House on Red Corner · 2010-08-10 · Daughter, Father, bakfiets, homeschool


[photo — not archived by Wayback]

On a day like today; hot but not too hot, sunny and clear despite pronouncements by weather advisors that there will be rain; jumping in the bakfiets with our school supplies and a bag of food is exactly the way to do things. I did not create a map before hand because I wanted to leave some room in the day for spontaneous exploration, plus I was not certain exactly how far I wanted to go.

We ended up going a long ways.

As we were enjoying a transverse jaunt through Central Park, TheBubster posed a question that was especially relevant; the question in question also demonstrated a curious and insightful mind. She asked me, “Why is it harder to ride the bakfiets uphill than downhill?”

BOOM!

It was as if we were at home and Hell’s Bells rang out “Time for school robes and studying”, there we were, me huffing and puffing up the hills of Central Park and explaining, as best I could, Sir Isaac Newton’s work to a five year old. We discussed our planet, the sun, Jupiter, the moon, various bodies of various sizes (mass) and things of various distances from one another like space stations and ships on the oceans or even bakfiets. The amazing thing was the fact that she seemed to understand what I was talking about, certainly she will not be able to recite the description from memory in verbatium, however she does now know the reason a fully loaded bakfiets is harder to pedal uphill than it is to coast downhill.

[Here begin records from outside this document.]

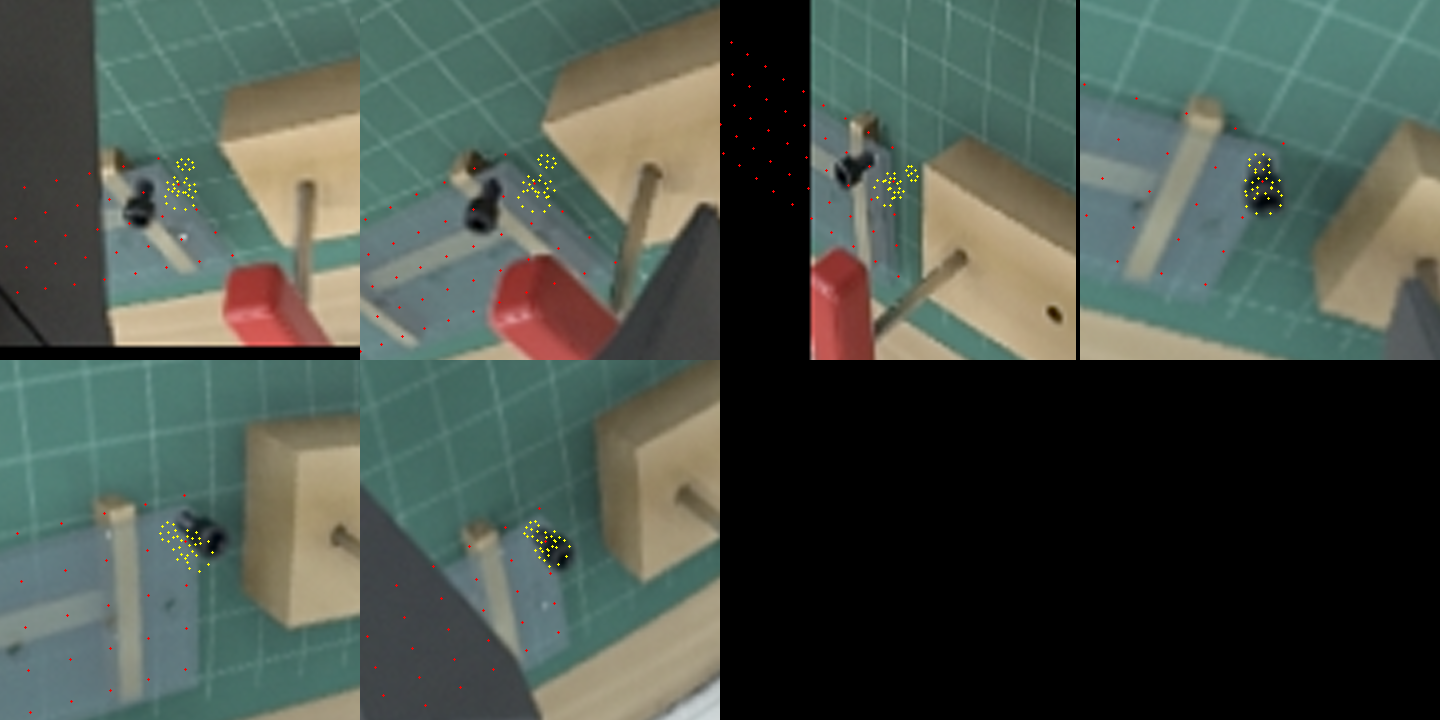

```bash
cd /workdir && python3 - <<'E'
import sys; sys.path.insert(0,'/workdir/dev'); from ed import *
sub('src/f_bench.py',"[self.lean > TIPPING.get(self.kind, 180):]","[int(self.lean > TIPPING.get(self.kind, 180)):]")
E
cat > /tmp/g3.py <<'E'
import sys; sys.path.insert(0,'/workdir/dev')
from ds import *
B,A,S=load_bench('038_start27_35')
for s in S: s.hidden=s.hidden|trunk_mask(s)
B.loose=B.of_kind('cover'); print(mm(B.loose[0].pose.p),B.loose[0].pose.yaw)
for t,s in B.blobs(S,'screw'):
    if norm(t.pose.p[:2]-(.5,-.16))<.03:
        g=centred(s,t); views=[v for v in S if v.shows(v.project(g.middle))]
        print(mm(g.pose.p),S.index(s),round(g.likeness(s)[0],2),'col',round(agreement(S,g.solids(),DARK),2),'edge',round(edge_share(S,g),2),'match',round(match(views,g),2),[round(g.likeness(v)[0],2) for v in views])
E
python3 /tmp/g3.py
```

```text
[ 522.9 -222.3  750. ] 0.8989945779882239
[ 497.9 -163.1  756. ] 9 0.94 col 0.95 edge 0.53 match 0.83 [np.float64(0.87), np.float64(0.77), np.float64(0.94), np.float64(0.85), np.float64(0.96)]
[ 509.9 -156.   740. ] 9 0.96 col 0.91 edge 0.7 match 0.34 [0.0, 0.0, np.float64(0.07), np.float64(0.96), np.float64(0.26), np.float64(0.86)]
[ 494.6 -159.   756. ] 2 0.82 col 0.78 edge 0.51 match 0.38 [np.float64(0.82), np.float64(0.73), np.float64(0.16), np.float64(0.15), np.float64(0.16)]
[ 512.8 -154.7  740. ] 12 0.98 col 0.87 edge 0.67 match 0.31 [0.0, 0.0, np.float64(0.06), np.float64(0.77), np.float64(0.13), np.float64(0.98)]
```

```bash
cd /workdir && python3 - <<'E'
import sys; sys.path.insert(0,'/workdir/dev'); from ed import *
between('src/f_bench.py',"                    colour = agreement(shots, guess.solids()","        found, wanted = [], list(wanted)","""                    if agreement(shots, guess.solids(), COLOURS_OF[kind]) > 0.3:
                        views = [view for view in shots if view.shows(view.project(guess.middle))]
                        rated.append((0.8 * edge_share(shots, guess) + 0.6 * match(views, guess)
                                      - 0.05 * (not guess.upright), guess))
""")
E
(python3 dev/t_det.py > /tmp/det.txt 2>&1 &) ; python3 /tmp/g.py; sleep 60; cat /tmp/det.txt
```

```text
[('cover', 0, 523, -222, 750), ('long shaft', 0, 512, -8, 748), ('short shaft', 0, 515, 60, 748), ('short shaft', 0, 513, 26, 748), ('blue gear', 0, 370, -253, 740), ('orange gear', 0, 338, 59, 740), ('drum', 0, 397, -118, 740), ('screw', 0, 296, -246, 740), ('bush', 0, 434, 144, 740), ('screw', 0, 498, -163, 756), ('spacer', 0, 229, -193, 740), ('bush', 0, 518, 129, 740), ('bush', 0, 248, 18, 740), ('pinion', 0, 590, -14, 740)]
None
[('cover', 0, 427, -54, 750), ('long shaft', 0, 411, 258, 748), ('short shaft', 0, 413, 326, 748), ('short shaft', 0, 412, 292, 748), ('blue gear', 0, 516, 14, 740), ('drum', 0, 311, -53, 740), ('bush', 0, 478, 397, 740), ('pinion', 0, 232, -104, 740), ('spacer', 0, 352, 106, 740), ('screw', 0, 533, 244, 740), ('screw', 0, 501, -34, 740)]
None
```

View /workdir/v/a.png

She also understands that The Bronx is one of five boroughs in New York City. She already knows Brooklyn and Manhattan and now she understands that The Bronx is up and the Battery is down…

After we found a park with a children’s festival where she tried to jump Double Dutch, we went to Randall’s Island and did some writing and mathematics. She is having sentences from a workbook about Ancient Greece for writing and her work with the number line and the functions of addition and subtraction has progressed to the point where she does not really need to be reminded to check the sign before making the jumps with her spaceship. See the spaceship is a triangular piece of cardboard that serves as a pointer for our little game of jumping up and down the number line. The ‘+’ or ‘-’ only serves to tell her which direction the jumps are being made. I love that she is getting these concepts quite easily and the hardest part of the work right now is to get her started. Once she is doing the work, it gets done well.

So it was a long and exhausting day in the Eckenrode House Bakfiets School but we are all satisfied with the results.